One can understand why ultra-religious Jews and the hard Right oppose Sharon's disengagement plan: they are religiously or ideologically committed to a Jewish state that encompasses the entire occupied territory, and they are unwilling to allow anything to deviate from their fervent goal of "Eretz Israel." But one suspects that Mossadist Halevy is guided by geostrategic thinking, not religion or free-floating ideology.
Whatever Halevy's true thinking on the Israel/Palestine issue, it is apparent that his claim that Israel will ultimately suffer from the Pax Americana serves to advance vital Israeli interests. It operates as perfect disinformation, in the sort of approach one might expect from a man who served a lifetime in the Mossad. Given clever marketing, the notion that an American Middle East empire would ultimately mean justice for the Palestinians might succeed in generating support for U.S. intervention from Arabs and other people not in Israel's camp.

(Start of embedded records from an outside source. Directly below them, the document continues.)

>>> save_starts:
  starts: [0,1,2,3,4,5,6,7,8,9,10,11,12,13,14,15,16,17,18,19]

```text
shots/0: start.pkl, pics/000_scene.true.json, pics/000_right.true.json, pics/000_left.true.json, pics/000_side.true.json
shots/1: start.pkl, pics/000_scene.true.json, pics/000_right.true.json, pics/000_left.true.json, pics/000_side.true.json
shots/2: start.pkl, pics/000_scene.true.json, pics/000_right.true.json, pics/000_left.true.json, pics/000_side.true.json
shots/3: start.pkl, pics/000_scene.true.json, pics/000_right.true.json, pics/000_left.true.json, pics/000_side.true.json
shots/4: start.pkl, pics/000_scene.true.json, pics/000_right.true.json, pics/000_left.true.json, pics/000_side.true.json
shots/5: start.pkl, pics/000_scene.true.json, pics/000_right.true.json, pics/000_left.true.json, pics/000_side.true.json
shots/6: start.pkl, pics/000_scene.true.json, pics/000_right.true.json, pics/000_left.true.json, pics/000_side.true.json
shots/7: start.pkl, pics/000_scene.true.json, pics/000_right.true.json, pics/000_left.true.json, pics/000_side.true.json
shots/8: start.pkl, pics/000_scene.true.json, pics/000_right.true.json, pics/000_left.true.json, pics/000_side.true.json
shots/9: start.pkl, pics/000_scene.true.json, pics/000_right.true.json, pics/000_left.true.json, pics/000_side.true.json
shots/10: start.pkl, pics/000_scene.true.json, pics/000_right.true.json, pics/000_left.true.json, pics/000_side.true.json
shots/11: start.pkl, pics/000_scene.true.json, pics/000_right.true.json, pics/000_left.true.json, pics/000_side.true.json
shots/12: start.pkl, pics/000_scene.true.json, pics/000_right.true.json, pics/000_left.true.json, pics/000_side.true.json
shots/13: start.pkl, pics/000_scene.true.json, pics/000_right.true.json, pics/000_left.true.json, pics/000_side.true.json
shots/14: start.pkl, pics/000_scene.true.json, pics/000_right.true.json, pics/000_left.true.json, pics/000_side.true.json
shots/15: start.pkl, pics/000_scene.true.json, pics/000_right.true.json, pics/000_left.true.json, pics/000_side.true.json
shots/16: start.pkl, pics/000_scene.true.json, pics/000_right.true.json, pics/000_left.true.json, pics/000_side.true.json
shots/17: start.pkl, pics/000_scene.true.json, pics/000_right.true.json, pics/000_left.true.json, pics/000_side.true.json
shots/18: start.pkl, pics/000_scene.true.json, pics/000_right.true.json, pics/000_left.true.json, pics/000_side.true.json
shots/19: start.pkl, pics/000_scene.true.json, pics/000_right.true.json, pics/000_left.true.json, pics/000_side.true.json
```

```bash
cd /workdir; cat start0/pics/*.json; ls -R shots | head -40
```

Moreover, the staunch opposition to Sharon's disengagement plan on the part of Halevy and the Israeli Right surrounds the plan with the aura of concession and compromise. Indeed, given the actual specifics of Sharon's plan, only the existence of such vocal opposition could possibly deceive anyone into thinking that Israel was making concessions to the Palestinians and that Sharon, once the epitome of relentless belligerency, had miraculously metamorphosed into a crusader for compromise and peace. That is no less fantastic than the belief prevalent in the West during World War II that Stalin had abandoned Communist "world revolution" because of his emphasis on "socialism in one country." His successful propaganda enabled Stalin to gain substantial support from the capitalist nations and enormously expand the Soviet empire as a result of World War II a war that recent works have shown was actually sought and abetted by Stalin to achieve his imperial aims. 

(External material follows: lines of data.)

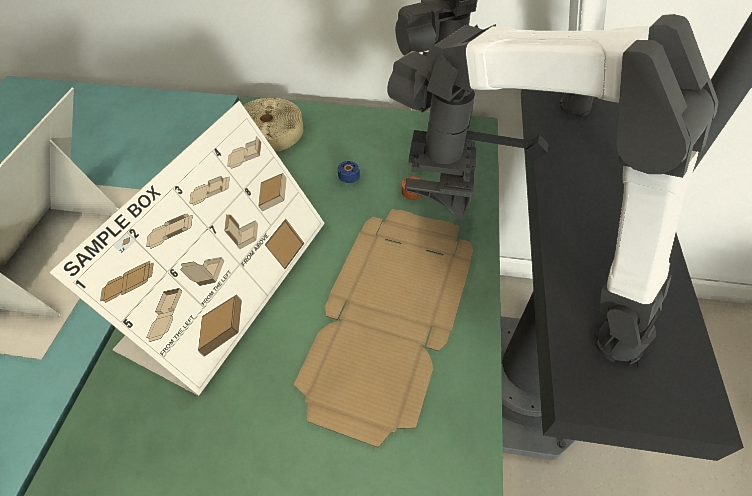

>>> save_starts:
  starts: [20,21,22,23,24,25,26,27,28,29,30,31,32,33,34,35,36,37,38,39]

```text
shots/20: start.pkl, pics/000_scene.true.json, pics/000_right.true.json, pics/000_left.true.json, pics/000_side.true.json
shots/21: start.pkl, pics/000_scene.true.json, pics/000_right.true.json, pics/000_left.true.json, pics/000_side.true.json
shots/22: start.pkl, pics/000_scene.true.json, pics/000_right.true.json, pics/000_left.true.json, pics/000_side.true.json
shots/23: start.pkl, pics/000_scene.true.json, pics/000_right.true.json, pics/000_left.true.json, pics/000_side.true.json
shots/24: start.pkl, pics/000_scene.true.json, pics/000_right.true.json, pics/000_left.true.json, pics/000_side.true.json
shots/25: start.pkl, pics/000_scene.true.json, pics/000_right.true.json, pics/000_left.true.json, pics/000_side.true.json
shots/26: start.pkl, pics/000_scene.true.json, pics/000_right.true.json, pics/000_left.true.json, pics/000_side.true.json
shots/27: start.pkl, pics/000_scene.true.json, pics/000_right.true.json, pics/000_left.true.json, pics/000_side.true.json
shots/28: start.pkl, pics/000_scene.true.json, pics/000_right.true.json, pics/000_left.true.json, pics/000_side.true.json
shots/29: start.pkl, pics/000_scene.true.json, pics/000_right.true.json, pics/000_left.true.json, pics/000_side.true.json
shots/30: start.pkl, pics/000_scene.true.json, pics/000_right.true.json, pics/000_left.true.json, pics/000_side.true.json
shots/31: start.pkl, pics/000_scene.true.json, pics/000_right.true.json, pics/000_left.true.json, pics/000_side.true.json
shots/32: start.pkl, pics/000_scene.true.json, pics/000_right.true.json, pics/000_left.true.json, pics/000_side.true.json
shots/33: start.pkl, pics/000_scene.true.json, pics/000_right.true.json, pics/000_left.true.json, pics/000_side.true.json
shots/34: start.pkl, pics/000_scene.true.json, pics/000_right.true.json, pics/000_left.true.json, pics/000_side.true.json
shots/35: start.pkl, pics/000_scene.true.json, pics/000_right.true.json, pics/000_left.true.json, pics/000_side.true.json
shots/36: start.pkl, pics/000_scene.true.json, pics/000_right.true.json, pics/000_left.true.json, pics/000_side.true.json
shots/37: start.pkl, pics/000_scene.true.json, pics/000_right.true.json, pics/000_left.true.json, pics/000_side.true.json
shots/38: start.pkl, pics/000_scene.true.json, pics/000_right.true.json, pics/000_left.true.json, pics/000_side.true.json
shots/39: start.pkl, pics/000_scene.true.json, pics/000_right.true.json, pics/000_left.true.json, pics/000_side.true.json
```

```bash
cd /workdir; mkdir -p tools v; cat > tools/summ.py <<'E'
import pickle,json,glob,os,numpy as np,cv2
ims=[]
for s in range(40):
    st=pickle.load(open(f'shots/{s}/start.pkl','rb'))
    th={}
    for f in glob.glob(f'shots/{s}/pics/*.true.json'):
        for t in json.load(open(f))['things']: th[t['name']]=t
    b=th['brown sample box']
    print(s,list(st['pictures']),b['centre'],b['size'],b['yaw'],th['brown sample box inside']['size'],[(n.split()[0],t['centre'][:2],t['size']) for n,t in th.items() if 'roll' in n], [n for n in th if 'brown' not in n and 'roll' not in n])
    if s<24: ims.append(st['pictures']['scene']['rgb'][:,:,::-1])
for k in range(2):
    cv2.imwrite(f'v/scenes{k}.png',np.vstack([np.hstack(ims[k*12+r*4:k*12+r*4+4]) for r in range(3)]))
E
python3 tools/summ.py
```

Sharon simply realizes that a more indirect route is the only way to success. And, so far, American policy has brought Sharon nothing but success in advancing Israel's geostrategic goals goals that have been laid out for years. If influential people can be made to believe that Israel is actually suffering as a result of American policy, so much the better. To quote the entirety of the Mossad's motto: "By way of deception, thou shalt do war."